Shortly after the robbery, Postal Inspector Edward Schierberl caused the film from the surveillance camera to be processed and succeeded in identifying a suspect from the photos. That evening Inspector Schierberl, representing himself as a dishonest bank employee, telephoned the suspect whose voice Schierberl later identified as that of appellant Crawford. Crawford indicated that he had twenty-five postal money orders and that his partner had another twenty-five. Schierberl agreed to buy all fifty for $5,000. A meeting was subsequently arranged for the next afternoon, May 18, at a parking lot.

The next day, other postal inspectors and police officers set up surveillance at the parking lot. Crawford arrived as a passenger in a car driven by appellant Biard. Biard and the car he drove matched the description previously given to Inspector Schierberl by Crawford. As Crawford walked toward Schierberl’s car, the other police and postal inspectors closed in and arrested both Crawford and Biard. Before he was apprehended, Crawford took an envelope from his coat pocket and threw it into the back seat of Schierberl’s car. The envelope was found to contain fifty blank postal money orders, some of which carried appellant Biard’s fingerprints.

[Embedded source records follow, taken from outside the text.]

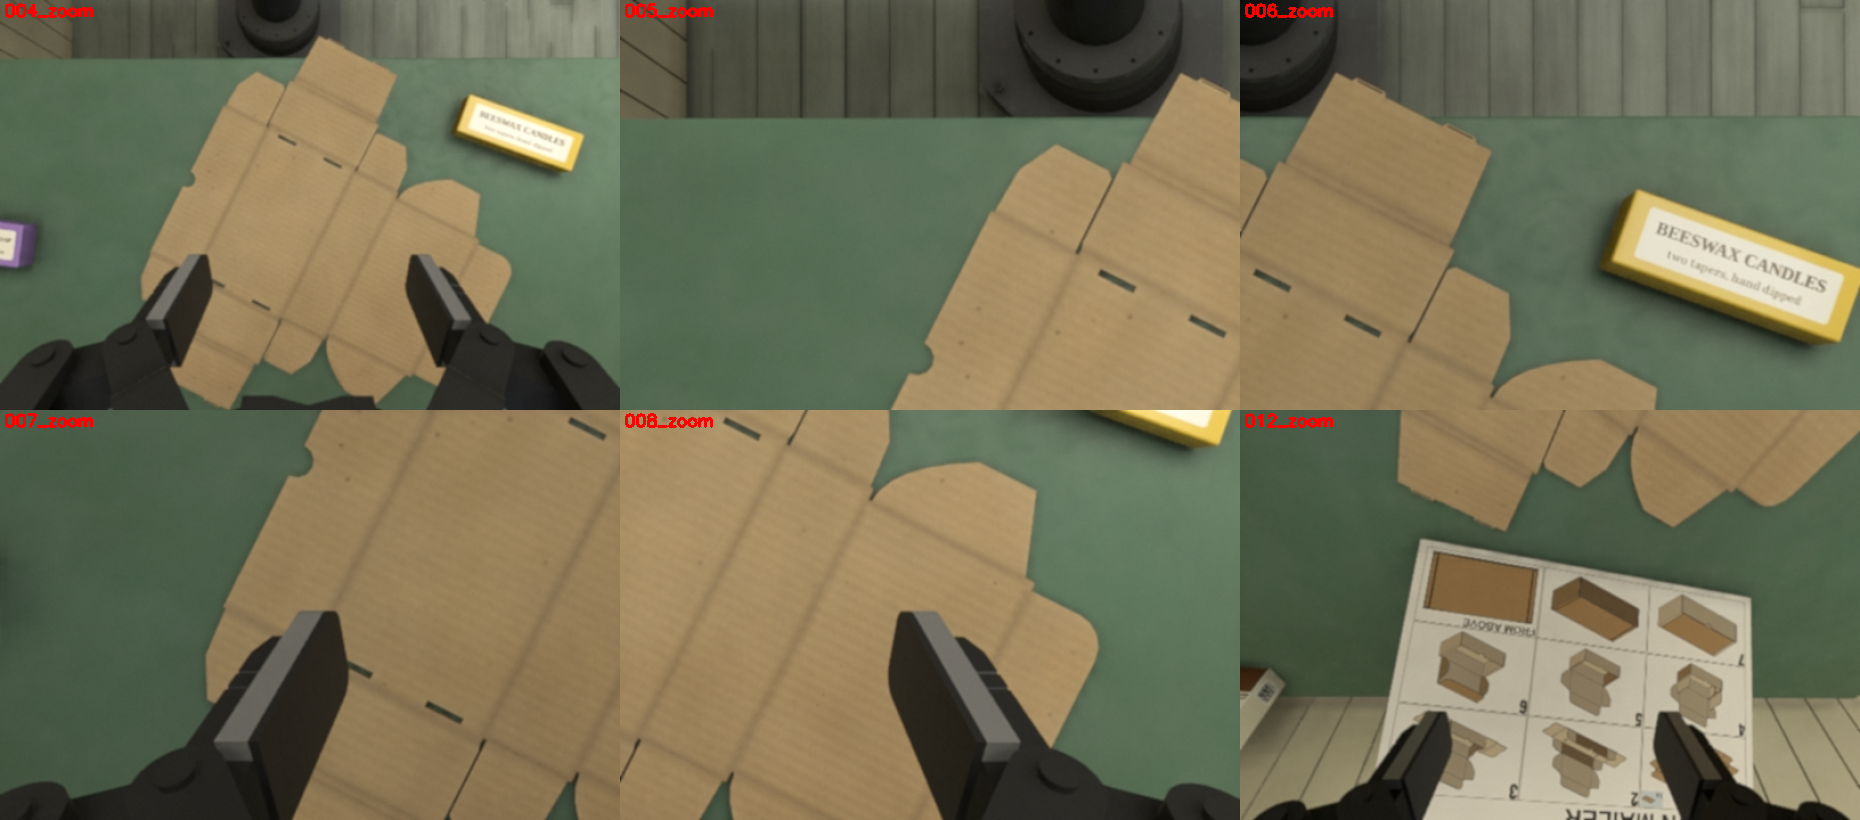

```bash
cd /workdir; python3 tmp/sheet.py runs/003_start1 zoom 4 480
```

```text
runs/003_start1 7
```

On July 20, 1977, a jury found Crawford and Biard guilty of armed robbery of the two postal employees and placing their lives in jeopardy in violation of 18 U.S.C. § 2114 (Count One) and of receiving and possessing stolen blank postal money orders in violation of 18 U.S.C. § 500 (Count Two). Judgments of conviction were entered only on the armed robbery count. The receiving and possession count was dismissed by the court at the time of sentencing as duplicitous of the robbery charge. Each appellant was sentenced to 25 years imprisonment.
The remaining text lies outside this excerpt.